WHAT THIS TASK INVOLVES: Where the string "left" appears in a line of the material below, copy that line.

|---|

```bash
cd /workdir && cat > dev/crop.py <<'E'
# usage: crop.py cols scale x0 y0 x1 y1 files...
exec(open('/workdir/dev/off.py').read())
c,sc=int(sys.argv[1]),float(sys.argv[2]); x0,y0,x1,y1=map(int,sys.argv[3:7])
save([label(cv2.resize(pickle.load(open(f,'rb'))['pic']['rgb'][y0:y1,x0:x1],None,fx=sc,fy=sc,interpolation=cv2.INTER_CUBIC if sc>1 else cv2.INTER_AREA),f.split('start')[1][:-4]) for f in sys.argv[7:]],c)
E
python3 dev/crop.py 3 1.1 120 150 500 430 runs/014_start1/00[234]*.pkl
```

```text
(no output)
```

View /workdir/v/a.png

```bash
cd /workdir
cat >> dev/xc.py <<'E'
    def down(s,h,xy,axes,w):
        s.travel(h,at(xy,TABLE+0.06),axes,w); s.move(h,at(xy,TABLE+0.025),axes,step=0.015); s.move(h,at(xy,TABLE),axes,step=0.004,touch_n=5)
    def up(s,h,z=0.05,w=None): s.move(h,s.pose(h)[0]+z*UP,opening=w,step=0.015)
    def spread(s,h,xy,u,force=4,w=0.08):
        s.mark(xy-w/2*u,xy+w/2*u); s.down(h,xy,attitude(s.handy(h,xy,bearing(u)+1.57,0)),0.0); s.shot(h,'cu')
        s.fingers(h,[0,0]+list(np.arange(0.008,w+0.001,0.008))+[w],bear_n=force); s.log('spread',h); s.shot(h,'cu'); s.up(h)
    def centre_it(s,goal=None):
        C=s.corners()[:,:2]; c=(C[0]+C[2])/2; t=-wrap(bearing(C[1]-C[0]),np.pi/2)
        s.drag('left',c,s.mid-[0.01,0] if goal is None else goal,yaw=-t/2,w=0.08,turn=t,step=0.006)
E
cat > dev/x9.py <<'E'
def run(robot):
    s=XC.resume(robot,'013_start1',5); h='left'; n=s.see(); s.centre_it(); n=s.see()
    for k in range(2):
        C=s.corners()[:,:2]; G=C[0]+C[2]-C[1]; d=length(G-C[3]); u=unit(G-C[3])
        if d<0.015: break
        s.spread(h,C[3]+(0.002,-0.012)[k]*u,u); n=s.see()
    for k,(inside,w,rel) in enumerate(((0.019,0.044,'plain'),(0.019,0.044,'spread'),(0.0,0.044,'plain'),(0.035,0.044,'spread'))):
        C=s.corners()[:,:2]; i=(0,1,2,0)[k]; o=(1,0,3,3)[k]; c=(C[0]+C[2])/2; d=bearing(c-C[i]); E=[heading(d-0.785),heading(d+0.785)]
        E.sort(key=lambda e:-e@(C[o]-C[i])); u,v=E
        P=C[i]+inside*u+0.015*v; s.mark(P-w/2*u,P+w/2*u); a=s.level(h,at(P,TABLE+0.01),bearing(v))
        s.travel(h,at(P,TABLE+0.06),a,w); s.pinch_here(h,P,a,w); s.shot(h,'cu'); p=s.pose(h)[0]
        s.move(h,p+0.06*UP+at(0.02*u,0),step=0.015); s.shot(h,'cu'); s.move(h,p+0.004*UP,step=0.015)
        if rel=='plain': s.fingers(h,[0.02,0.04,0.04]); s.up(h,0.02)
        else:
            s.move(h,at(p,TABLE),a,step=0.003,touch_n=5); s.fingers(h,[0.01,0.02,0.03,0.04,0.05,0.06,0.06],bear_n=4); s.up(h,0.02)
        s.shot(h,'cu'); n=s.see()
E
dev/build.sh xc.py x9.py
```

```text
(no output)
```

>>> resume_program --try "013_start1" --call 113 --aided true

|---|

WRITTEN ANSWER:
        s.drag('left',c,s.mid-[0.01,0] if goal is None else goal,yaw=-t/2,w=0.08,turn=t,step=0.006)
    s=XC.resume(robot,'013_start1',5); h='left'; n=s.see(); s.centre_it(); n=s.see()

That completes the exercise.